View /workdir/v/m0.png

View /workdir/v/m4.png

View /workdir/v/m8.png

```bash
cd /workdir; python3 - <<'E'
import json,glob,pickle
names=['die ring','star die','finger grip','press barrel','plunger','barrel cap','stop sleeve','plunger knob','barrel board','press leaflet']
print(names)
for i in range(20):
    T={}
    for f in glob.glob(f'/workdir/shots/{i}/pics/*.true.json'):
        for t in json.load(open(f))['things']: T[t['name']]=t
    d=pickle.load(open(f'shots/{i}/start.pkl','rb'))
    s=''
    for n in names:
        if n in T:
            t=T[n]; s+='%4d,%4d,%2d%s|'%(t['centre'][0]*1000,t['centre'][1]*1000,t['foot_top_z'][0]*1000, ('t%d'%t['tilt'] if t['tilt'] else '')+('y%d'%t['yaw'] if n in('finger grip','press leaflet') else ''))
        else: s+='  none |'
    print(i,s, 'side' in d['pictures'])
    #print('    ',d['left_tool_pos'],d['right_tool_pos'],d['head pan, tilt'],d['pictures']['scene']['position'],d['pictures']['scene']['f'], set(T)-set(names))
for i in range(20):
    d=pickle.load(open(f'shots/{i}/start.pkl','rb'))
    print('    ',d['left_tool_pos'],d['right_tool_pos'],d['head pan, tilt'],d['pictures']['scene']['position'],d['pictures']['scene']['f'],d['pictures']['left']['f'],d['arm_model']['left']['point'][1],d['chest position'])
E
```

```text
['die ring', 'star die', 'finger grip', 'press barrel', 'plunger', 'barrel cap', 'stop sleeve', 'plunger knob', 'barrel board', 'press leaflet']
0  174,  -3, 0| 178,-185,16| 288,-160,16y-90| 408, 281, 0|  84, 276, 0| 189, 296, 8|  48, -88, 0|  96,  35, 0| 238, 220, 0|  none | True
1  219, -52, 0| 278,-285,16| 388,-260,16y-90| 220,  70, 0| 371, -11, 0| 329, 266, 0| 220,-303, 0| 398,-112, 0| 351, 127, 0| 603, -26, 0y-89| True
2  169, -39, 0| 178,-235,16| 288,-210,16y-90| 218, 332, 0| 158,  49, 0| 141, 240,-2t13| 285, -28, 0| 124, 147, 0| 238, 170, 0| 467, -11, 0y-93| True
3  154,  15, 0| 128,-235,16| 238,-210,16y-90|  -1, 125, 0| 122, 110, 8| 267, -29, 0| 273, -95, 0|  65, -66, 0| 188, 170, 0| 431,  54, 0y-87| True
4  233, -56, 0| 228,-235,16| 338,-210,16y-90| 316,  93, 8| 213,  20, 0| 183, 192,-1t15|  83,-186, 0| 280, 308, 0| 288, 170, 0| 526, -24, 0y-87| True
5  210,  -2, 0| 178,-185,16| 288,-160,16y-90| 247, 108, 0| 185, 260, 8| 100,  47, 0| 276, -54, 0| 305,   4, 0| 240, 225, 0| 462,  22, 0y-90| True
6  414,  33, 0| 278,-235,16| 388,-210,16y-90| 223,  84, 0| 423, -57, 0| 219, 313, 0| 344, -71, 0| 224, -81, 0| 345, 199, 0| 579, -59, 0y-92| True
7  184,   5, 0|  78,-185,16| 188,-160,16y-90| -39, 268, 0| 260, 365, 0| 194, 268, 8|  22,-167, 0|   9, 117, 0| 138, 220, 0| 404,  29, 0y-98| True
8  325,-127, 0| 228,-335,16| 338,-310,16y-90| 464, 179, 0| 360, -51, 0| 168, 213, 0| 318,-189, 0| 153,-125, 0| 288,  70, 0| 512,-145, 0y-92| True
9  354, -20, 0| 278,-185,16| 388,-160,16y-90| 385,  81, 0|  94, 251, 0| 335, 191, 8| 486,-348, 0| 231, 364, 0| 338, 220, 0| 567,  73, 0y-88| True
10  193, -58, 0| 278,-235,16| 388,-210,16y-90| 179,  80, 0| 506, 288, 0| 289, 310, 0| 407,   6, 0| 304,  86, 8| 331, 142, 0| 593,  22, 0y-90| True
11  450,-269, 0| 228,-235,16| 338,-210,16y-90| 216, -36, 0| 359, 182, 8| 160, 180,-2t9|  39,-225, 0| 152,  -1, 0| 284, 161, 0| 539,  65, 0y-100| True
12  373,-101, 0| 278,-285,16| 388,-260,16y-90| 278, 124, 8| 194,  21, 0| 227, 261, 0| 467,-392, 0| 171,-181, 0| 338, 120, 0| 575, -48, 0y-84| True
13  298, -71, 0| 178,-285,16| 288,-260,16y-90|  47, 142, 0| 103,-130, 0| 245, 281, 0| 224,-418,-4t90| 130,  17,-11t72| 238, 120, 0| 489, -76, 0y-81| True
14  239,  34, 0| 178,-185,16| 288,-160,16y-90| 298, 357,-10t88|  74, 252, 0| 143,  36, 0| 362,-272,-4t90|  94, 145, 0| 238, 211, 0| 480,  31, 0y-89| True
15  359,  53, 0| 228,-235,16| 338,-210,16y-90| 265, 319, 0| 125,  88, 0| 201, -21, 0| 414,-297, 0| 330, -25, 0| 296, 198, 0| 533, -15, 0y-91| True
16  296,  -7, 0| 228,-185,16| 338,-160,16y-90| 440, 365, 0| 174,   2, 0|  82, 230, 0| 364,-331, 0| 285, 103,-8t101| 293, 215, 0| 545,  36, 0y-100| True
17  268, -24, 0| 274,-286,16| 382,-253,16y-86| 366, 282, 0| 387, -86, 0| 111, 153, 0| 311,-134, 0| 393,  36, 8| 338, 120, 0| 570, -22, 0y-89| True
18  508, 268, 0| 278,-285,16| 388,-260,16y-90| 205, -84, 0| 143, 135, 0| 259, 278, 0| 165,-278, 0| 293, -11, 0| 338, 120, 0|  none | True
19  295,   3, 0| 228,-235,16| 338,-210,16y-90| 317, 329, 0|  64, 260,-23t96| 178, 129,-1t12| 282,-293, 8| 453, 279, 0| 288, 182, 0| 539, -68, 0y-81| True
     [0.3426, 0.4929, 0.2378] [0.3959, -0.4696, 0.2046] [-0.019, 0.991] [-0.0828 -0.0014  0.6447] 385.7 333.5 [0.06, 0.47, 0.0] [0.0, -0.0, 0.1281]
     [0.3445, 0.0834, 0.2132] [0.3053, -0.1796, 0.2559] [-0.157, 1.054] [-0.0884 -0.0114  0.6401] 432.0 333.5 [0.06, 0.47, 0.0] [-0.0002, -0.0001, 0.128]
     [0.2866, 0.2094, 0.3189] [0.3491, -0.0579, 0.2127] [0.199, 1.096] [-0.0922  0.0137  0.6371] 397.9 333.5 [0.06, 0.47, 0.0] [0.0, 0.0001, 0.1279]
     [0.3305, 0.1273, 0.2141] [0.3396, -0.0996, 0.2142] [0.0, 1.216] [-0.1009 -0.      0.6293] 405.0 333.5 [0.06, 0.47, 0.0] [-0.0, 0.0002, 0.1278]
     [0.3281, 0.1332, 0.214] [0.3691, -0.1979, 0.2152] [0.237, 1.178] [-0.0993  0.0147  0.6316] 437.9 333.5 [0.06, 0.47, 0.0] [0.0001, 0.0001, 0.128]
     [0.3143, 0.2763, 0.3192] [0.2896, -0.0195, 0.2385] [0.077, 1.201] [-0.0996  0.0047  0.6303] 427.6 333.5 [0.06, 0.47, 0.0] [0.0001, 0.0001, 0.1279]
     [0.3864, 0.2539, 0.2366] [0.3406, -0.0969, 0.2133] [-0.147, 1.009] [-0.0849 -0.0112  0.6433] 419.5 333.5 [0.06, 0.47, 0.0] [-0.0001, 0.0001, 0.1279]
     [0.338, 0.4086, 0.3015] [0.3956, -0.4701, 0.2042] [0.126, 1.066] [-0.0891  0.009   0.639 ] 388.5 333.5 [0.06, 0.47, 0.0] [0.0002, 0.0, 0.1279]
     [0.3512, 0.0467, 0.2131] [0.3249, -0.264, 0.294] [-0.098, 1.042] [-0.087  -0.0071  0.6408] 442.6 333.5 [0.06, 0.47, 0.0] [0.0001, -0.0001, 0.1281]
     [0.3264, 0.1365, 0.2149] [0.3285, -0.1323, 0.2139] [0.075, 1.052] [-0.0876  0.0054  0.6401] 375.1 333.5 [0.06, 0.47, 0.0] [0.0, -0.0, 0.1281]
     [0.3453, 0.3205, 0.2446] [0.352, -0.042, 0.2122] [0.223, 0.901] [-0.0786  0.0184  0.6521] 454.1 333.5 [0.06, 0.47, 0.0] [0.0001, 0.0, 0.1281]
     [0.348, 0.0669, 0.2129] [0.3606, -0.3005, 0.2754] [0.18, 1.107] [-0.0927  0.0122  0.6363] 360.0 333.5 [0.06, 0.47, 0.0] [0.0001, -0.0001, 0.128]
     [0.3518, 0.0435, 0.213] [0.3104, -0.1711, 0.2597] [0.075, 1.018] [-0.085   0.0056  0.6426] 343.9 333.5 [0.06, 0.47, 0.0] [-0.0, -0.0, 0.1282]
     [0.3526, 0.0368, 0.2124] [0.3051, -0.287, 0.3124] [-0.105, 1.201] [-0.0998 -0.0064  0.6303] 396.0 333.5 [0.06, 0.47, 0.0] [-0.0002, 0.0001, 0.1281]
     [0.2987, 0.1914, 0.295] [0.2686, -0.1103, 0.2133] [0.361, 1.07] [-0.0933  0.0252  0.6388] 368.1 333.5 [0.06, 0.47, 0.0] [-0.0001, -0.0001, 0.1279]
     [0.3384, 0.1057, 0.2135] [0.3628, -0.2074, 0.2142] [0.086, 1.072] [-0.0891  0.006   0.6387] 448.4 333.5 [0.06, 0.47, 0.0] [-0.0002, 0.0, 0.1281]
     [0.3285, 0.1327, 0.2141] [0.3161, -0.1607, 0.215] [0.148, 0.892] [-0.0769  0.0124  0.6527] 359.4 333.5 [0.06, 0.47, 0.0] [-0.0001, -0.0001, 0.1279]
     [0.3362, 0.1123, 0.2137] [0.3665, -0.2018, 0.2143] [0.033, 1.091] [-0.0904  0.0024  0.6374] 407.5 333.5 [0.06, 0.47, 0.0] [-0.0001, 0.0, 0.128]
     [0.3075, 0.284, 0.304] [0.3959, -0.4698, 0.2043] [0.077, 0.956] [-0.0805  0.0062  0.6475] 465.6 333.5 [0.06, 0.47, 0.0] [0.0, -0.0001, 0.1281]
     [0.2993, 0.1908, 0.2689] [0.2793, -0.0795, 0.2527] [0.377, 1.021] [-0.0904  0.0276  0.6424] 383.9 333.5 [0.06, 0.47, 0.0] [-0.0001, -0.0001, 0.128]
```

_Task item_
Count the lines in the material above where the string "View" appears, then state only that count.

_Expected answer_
3